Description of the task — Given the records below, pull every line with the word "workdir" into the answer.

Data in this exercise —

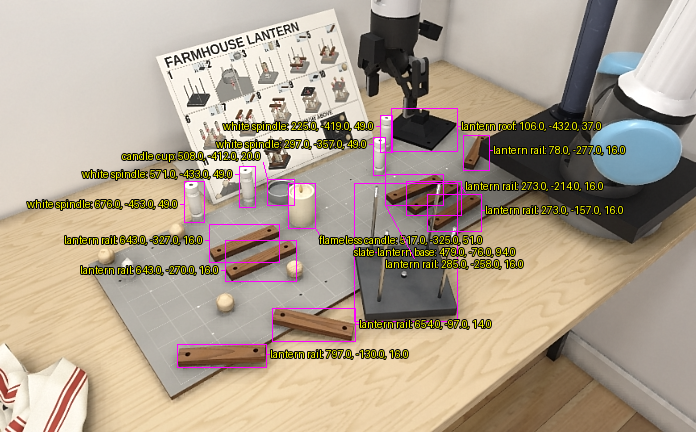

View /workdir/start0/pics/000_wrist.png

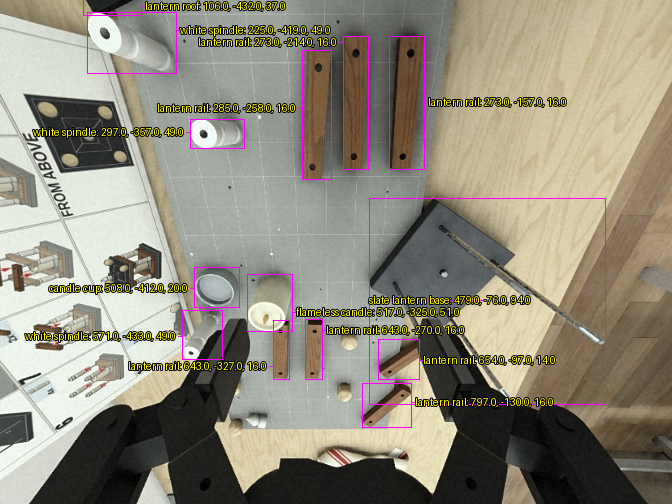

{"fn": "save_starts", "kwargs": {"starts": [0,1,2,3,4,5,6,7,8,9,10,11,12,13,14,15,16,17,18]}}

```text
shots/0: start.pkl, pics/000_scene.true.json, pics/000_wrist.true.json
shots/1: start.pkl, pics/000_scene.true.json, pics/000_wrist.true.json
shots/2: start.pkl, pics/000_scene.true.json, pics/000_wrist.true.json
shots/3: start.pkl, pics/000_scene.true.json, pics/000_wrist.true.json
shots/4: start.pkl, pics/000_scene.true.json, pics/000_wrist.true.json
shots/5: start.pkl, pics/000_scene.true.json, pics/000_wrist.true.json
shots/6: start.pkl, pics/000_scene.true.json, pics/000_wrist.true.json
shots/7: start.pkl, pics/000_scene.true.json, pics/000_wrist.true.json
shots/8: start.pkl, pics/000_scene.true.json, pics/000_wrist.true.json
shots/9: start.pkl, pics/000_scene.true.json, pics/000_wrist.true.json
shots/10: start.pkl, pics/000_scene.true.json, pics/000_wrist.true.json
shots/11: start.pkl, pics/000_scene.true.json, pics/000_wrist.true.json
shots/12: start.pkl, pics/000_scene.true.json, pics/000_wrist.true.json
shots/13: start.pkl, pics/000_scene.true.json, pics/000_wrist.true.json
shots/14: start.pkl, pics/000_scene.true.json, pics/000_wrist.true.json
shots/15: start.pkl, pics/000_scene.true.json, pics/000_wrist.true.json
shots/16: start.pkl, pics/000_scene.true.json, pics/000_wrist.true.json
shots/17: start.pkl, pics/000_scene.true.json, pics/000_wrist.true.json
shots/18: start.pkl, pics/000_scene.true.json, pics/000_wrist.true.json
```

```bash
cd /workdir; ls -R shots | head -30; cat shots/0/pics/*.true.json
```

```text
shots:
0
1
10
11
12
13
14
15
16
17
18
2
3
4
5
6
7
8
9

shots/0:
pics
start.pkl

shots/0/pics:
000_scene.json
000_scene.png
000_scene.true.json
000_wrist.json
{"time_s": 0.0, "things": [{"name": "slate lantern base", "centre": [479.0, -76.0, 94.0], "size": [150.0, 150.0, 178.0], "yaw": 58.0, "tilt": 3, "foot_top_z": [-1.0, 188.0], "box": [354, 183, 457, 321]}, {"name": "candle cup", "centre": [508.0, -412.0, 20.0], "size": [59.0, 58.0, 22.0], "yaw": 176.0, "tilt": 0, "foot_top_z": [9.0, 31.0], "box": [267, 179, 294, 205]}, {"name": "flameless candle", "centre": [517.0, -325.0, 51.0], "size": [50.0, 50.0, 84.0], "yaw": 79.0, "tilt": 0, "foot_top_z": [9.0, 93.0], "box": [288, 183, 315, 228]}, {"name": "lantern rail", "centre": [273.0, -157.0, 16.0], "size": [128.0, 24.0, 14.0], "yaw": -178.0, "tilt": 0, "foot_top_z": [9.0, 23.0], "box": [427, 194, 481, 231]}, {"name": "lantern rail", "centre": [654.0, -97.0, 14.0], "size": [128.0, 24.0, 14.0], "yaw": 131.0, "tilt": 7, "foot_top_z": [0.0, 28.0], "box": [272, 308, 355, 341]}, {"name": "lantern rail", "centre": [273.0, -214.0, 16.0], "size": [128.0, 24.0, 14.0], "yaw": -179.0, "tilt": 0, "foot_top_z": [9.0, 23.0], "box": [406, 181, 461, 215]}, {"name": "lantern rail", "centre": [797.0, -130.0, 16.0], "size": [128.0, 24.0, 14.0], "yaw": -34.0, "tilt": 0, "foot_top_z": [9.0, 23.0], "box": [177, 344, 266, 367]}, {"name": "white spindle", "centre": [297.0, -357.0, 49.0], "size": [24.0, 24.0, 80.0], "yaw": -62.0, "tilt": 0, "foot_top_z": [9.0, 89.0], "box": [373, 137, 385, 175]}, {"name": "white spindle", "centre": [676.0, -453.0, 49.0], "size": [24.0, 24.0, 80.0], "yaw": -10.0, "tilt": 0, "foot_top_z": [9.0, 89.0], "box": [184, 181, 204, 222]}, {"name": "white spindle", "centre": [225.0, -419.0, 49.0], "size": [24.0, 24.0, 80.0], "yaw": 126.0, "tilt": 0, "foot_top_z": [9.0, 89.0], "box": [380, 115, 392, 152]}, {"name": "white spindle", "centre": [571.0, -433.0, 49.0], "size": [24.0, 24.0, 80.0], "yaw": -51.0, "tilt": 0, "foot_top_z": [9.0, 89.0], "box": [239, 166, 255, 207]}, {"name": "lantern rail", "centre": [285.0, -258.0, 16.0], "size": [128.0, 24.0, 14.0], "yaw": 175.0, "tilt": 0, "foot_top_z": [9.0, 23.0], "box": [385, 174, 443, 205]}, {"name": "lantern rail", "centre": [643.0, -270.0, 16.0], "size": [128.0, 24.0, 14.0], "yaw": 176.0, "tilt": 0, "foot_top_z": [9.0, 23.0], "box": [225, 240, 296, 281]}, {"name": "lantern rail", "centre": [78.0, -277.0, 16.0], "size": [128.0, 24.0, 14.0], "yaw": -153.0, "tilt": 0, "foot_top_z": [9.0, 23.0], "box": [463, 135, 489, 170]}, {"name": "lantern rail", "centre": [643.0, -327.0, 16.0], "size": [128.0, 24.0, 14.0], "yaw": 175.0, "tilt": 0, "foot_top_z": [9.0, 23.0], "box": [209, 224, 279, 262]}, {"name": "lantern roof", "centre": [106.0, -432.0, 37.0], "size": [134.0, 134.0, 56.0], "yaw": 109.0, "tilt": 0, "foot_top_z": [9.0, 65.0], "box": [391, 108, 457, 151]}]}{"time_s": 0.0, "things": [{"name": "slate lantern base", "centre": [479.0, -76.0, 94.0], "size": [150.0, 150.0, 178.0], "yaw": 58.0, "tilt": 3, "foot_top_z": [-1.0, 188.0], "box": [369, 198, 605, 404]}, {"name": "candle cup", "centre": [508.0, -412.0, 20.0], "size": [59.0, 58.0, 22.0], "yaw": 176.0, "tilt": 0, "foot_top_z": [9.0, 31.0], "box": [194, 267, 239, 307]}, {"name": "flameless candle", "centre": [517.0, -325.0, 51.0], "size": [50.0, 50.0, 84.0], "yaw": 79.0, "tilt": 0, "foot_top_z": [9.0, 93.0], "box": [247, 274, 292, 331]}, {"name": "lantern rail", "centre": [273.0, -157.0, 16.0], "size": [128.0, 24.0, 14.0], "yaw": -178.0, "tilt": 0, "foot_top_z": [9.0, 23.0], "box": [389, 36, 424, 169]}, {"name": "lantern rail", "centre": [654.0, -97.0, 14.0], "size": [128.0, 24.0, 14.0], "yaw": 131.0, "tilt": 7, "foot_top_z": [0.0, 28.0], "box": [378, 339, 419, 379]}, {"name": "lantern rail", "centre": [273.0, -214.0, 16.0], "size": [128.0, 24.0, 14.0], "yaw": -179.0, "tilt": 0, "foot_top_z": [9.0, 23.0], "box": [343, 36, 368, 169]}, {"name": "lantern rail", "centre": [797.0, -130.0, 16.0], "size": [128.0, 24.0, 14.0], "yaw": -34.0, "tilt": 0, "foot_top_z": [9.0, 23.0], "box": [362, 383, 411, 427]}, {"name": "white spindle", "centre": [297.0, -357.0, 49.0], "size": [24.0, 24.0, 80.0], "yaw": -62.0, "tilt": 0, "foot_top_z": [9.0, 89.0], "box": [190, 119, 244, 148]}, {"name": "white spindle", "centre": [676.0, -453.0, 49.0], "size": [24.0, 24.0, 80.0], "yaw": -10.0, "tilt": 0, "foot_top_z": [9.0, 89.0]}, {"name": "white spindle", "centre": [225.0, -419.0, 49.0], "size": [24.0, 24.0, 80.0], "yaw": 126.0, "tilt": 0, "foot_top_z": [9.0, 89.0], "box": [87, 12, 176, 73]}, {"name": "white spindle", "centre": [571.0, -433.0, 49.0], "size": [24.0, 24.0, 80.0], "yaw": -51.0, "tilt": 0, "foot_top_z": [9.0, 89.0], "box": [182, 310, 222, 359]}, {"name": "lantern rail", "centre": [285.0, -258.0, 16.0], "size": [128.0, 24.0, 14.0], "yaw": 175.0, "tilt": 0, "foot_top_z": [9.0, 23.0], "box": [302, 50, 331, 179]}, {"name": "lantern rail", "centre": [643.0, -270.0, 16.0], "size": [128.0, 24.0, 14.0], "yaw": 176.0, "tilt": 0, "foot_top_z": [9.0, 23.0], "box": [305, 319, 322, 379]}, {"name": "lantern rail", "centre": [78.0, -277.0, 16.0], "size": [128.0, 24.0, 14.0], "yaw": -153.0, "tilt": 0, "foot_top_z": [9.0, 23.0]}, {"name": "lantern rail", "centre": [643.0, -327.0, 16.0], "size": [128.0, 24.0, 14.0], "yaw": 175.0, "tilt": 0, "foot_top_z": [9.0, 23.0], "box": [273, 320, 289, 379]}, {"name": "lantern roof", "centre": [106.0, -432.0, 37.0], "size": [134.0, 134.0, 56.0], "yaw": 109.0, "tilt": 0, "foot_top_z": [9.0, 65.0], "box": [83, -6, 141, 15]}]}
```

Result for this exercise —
View /workdir/start0/pics/000_wrist.png
cd /workdir; ls -R shots | head -30; cat shots/0/pics/*.true.json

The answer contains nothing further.